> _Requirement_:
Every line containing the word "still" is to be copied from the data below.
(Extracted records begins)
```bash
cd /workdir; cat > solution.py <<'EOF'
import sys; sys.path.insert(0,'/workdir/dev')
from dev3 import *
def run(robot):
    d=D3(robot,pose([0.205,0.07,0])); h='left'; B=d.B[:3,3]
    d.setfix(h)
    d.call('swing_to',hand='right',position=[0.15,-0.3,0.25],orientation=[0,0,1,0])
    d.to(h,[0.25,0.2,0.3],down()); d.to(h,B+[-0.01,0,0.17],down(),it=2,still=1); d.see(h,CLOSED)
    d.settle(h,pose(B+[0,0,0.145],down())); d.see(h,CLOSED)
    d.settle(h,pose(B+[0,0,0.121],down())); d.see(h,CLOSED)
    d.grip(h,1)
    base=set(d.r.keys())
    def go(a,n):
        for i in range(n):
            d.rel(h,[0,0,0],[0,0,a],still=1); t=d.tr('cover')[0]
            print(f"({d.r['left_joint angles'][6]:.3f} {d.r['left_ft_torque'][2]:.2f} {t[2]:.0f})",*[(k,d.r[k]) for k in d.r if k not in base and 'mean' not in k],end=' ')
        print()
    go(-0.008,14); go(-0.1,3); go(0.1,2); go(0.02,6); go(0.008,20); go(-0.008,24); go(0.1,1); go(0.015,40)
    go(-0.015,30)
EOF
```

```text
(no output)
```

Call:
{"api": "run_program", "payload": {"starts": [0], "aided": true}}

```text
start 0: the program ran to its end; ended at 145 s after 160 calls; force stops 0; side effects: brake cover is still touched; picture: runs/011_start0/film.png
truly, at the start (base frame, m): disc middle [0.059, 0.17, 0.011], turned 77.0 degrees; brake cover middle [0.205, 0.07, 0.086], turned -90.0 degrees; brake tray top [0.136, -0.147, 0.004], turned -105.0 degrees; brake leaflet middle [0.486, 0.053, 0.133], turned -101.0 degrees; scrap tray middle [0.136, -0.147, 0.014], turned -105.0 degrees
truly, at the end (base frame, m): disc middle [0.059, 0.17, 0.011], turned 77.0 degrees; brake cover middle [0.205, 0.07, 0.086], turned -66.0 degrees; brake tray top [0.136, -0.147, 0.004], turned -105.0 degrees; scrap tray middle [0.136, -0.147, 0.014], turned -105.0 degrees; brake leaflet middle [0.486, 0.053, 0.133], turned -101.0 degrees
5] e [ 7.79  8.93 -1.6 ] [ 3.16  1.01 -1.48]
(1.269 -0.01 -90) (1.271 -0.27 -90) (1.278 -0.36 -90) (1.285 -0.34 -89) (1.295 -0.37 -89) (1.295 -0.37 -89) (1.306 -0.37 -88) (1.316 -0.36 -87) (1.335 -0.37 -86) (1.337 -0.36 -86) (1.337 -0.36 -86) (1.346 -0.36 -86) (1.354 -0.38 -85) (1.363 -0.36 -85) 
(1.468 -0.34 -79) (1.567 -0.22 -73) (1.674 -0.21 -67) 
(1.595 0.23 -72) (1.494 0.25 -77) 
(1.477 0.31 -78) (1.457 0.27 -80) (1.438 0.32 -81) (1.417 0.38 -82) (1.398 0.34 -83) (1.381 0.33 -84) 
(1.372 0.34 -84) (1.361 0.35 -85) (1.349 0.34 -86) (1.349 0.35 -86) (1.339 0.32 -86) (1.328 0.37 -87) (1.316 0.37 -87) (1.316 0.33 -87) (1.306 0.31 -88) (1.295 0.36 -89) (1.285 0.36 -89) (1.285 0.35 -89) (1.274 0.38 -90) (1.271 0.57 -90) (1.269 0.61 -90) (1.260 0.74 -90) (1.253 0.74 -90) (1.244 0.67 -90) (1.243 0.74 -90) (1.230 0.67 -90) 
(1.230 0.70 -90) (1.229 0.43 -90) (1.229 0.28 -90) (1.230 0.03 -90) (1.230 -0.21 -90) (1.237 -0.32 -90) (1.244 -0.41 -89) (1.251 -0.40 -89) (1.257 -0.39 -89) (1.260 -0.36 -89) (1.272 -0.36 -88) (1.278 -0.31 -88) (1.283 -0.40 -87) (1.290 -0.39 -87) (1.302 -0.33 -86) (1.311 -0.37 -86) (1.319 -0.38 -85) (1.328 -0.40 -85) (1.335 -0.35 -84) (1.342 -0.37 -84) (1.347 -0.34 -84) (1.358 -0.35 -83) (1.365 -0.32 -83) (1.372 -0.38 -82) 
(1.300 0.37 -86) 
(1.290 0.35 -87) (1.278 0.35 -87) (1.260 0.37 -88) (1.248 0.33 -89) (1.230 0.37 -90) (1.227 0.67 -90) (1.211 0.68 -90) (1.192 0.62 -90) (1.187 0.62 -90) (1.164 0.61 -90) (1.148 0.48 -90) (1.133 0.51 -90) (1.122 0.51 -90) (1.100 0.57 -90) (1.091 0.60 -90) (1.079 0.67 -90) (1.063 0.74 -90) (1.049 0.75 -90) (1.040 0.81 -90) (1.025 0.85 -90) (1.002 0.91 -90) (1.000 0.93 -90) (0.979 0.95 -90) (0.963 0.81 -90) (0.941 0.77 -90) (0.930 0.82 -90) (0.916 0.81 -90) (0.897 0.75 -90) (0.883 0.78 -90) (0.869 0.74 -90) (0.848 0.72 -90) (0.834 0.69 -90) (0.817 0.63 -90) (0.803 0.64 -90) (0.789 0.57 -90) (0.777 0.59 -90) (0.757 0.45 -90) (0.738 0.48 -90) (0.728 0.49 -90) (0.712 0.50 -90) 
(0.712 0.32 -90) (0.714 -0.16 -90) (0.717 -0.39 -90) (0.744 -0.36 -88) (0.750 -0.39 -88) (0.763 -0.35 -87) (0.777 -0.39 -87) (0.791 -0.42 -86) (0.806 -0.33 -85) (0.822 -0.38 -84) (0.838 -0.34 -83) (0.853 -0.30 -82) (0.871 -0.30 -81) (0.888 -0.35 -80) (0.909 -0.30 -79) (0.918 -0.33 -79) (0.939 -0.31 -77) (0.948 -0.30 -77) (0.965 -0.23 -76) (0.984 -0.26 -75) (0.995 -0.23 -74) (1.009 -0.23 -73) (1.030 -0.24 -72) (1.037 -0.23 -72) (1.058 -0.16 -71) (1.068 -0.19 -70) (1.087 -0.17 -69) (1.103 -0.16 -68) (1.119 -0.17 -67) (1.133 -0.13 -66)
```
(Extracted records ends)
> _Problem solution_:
    d.to(h,[0.25,0.2,0.3],down()); d.to(h,B+[-0.01,0,0.17],down(),it=2,still=1); d.see(h,CLOSED)
            d.rel(h,[0,0,0],[0,0,a],still=1); t=d.tr('cover')[0]
start 0: the program ran to its end; ended at 145 s after 160 calls; force stops 0; side effects: brake cover is still touched; picture: runs/011_start0/film.png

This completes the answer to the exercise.